Im MDAX lag die Aktie von Delivery Hero zeitweise an der Indexspitze, fiel dann aber ins Minus zurück. Die britische Investmentbank HSBC hat die Aktie von "Hold" auf "Buy" hochgestuft und das Kursziel von 55 auf 65 Euro angehoben. Der Essenslieferant habe den Wendepunkt erreicht und sei auf geradem Weg in die Profitabilität, schrieb Analyst Christopher Johnen in einer aktuellen Studie.

Im SDAX war Dermapharm gefragt.
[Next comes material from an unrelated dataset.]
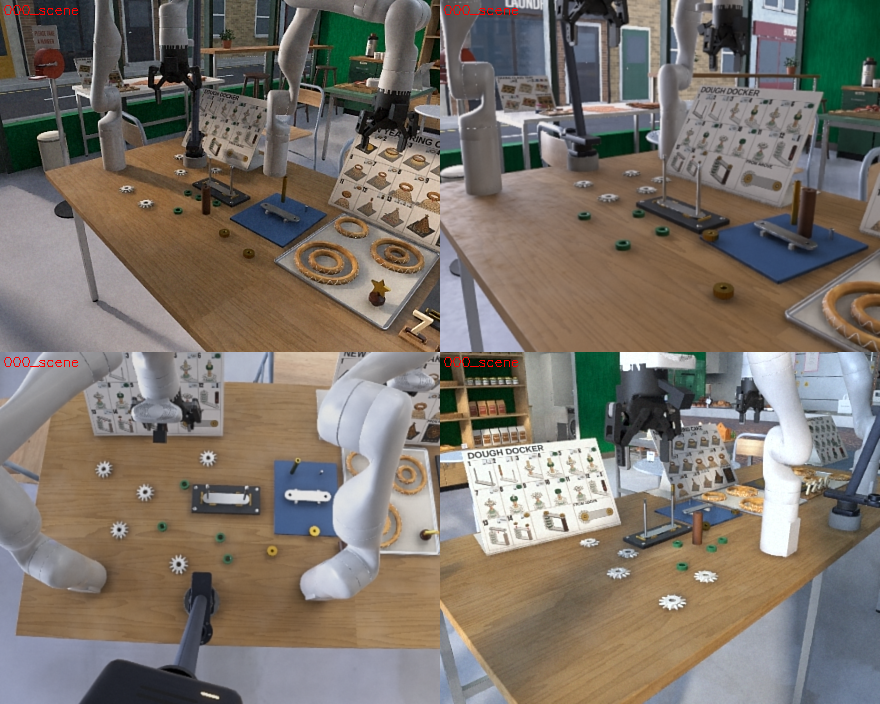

Der Arzneimittelhersteller hat in den ersten neun Monaten den Umsatz um 9,6 Prozent auf 734,3 Millionen Euro und das bereinigte operative Ergebnis (Ebitda) um 5,1 Prozent auf 239,4 Millionen Euro gesteigert. "Damit sind wir trotz aktuell veränderter Rahmenbedingungen auf Kurs, unsere Jahresziele zu erfüllen", so Vorstandschef Hans-Georg Feldmeier. Er nannte die breite Produktpalette als Grund für die positive Entwicklung.

Dieses Thema im Programm: Über dieses Thema berichtete tagesschau24 am 16. November 2022 um 09:00 Uhr.